Peter Drummey, Chief Historian & Stephen T. Riley Librarian
Peter Drummey is responsible for library outreach and exhibitions at the MHS. Over the course of 35 years, Drummey has assisted more than 50,000 researchers who have visited the MHS and a far larger number from a distance. He has prepared exhibitions, transcribed historical documents, and written manuscript collection guides and subject surveys, including Collecting History, a guide to landmark documents and artifacts in the Society’s collections. In addition, he has contributed book reviews and bibliographic essays to professional and historical journals.
Drummey has served as a technical adviser for documentary films and television programs with historical themes, including the HBO miniseries, John Adams; and as a commentator for BBC, C-Span, PBS, and commercial cable television programs on Charles Dickens in America, Thomas Jefferson, historian Henry Adams, the end of slavery in Massachusetts, the Boston Irish, and, most recently, the Gettysburg Address.
He has been active as an advisor and member of national, regional, and local archival and historical organizations, including friends of libraries groups. A Boston resident with professional knowledge of library preservation, he serves as a board member of the Associates of the Boston Public Library, a nonprofit corporation formed to raise private funds to conserve the immense research collection of that library.

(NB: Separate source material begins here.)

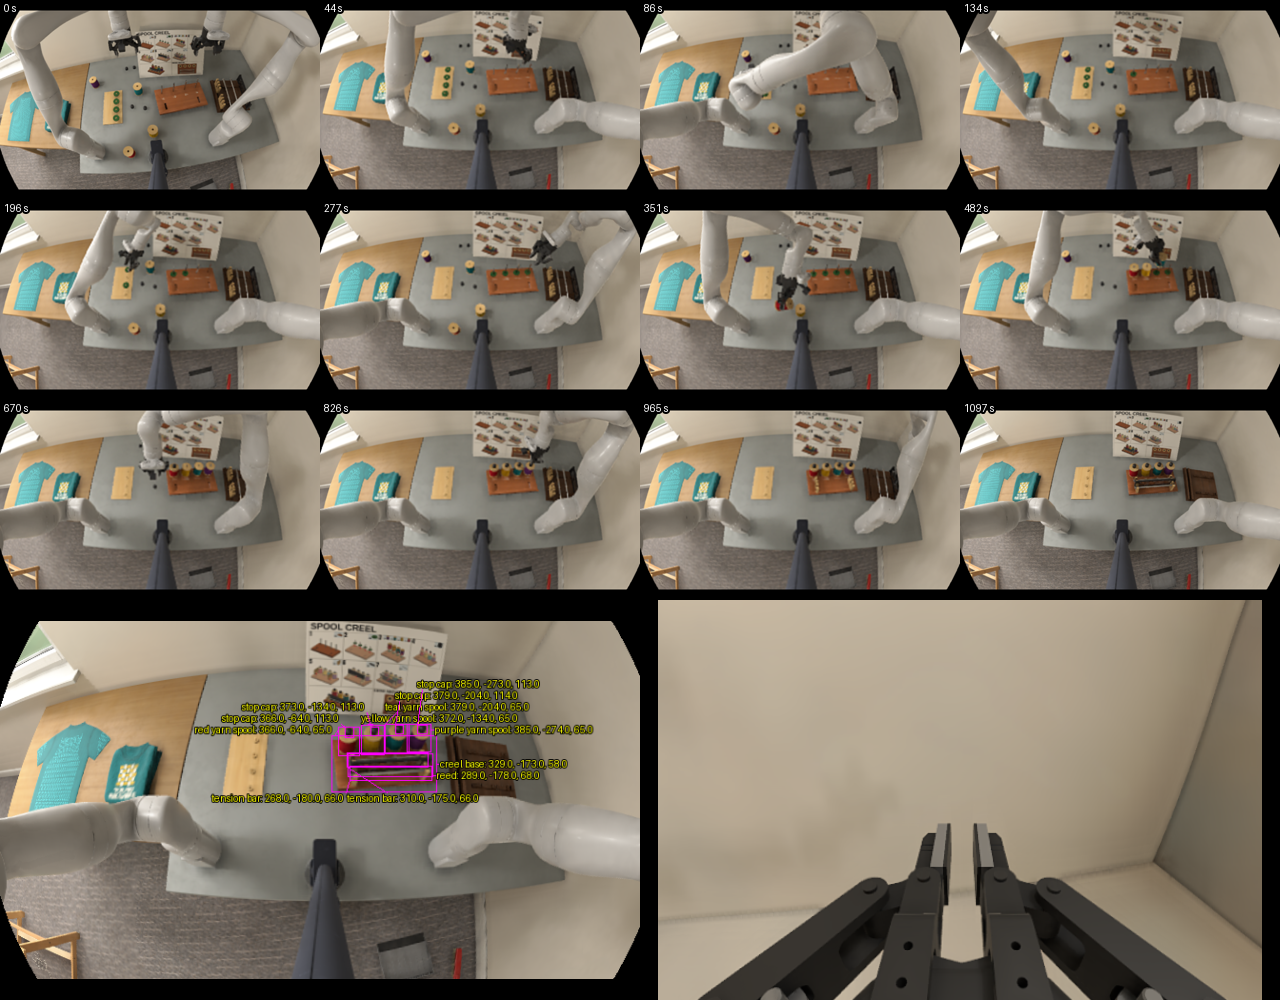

A native of Duxbury, Mass., Drummey attended college and graduate school at Columbia University in New York City. After graduating from the program to train rare book librarians and archivists in the School of Library Service at Columbia, he returned to Massachusetts, where he was the curator of manuscripts at the New England Historic Genealogical Society before joining the staff of the MHS in 1978. Drummey’s personal historical interests center on the era of the First World War, especially the social and technological impact of the war.